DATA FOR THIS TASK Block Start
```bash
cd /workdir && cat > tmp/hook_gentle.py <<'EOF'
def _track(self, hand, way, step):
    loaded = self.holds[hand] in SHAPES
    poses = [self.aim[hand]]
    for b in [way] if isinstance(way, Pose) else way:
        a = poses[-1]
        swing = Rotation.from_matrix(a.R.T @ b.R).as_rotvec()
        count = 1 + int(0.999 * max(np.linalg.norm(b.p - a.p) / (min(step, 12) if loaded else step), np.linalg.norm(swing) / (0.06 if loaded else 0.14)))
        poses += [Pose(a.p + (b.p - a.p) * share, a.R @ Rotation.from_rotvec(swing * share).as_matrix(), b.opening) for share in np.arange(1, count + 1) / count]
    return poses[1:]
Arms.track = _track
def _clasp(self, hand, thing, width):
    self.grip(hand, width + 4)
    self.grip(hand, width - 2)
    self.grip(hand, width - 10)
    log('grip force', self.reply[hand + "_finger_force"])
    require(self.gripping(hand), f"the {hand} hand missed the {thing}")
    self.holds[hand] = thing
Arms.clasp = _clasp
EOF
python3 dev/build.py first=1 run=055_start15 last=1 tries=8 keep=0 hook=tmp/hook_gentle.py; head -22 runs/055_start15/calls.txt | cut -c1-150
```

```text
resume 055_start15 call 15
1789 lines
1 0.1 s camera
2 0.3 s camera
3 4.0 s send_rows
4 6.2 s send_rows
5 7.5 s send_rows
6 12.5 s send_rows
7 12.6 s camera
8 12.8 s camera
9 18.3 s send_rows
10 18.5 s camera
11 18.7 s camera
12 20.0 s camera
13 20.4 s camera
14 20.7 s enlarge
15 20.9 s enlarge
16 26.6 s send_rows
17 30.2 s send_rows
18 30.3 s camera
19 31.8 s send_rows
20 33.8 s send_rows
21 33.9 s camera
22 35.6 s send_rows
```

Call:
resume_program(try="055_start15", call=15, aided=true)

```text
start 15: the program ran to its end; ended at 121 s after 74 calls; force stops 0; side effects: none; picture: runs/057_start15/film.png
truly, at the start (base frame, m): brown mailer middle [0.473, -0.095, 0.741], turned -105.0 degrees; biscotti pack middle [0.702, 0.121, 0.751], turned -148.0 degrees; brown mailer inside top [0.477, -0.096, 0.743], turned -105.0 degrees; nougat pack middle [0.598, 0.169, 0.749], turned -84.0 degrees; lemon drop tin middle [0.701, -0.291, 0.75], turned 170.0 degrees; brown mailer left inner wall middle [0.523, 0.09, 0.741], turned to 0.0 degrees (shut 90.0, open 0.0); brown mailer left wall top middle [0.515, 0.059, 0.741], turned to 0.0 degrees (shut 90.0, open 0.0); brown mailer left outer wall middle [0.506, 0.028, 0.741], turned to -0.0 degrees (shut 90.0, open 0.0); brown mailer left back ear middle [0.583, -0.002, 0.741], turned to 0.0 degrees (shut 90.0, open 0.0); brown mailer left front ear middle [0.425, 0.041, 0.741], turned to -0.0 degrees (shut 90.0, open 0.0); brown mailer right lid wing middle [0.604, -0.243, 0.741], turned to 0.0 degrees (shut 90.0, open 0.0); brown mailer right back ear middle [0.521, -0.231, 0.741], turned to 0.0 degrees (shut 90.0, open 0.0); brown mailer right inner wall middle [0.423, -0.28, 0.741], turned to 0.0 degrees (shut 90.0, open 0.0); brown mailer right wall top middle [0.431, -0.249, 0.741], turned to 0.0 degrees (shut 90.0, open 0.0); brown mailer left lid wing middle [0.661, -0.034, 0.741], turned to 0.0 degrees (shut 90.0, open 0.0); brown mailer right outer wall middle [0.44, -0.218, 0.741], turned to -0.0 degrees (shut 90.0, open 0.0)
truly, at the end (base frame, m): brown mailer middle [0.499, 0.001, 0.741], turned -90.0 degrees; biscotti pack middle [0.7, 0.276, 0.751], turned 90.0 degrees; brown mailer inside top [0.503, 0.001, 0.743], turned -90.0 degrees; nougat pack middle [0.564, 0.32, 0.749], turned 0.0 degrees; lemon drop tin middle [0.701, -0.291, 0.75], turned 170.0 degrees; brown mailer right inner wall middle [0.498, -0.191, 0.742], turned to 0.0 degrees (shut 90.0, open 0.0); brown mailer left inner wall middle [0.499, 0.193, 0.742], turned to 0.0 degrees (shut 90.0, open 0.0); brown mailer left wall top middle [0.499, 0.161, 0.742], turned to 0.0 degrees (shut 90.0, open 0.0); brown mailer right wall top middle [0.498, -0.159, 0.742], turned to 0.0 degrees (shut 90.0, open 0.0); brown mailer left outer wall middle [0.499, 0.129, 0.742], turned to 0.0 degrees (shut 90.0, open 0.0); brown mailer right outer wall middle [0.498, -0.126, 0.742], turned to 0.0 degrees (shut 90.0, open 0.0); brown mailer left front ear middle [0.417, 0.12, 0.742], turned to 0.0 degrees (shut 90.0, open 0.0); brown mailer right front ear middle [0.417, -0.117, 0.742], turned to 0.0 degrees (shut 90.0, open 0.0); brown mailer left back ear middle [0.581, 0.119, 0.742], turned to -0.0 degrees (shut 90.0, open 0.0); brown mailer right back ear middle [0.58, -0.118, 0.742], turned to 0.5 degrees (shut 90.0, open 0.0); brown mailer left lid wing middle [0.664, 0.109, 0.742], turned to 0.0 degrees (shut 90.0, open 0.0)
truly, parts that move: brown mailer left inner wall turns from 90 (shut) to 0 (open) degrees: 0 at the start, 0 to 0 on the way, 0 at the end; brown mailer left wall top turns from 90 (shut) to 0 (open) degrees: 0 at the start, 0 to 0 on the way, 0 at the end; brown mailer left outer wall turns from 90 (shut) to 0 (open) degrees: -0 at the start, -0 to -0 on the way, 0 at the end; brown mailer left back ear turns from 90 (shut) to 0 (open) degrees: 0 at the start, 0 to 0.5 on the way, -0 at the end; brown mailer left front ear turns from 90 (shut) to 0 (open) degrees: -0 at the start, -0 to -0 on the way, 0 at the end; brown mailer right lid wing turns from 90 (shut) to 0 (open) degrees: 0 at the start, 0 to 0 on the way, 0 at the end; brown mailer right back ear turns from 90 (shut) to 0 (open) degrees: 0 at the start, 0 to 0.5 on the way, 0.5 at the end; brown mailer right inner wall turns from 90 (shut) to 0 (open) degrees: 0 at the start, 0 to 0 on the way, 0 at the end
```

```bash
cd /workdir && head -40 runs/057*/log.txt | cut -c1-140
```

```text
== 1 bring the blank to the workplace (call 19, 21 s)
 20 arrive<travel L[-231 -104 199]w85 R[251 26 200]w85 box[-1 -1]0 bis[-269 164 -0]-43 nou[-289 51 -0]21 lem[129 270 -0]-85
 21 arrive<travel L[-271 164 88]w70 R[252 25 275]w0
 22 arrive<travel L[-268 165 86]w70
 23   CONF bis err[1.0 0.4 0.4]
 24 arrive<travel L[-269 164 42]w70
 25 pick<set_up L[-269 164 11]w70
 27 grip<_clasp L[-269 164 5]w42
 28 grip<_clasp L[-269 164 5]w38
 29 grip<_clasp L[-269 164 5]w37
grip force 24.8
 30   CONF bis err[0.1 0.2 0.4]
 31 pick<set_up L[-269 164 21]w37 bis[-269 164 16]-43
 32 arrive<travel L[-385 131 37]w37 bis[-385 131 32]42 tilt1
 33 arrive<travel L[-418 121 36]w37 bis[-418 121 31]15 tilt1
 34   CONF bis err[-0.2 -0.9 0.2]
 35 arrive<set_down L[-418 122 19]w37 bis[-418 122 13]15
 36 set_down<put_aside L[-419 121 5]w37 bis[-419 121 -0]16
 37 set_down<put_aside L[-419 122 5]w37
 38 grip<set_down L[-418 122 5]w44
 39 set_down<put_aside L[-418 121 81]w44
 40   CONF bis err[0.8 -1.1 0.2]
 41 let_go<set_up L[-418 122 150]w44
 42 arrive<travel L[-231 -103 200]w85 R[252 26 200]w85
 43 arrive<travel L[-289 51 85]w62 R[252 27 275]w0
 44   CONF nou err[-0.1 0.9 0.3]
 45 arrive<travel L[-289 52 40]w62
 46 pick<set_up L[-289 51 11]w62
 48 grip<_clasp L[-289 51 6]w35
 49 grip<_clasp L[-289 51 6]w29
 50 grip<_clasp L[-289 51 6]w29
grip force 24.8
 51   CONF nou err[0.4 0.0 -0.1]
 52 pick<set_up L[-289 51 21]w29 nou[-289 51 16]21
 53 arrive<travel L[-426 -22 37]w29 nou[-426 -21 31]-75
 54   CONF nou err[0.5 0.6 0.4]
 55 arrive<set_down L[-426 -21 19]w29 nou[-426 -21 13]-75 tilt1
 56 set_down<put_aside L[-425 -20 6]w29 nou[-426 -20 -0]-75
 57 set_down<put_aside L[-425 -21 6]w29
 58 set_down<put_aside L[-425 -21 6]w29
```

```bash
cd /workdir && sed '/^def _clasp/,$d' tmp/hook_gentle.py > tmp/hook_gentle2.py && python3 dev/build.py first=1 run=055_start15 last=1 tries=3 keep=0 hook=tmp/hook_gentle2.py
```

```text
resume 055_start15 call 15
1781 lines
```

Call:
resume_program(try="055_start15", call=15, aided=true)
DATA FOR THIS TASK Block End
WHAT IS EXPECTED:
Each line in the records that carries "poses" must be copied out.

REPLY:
    poses = [self.aim[hand]]
        a = poses[-1]
        poses += [Pose(a.p + (b.p - a.p) * share, a.R @ Rotation.from_rotvec(swing * share).as_matrix(), b.opening) for share in np.arange(1, count + 1) / count]
    return poses[1:]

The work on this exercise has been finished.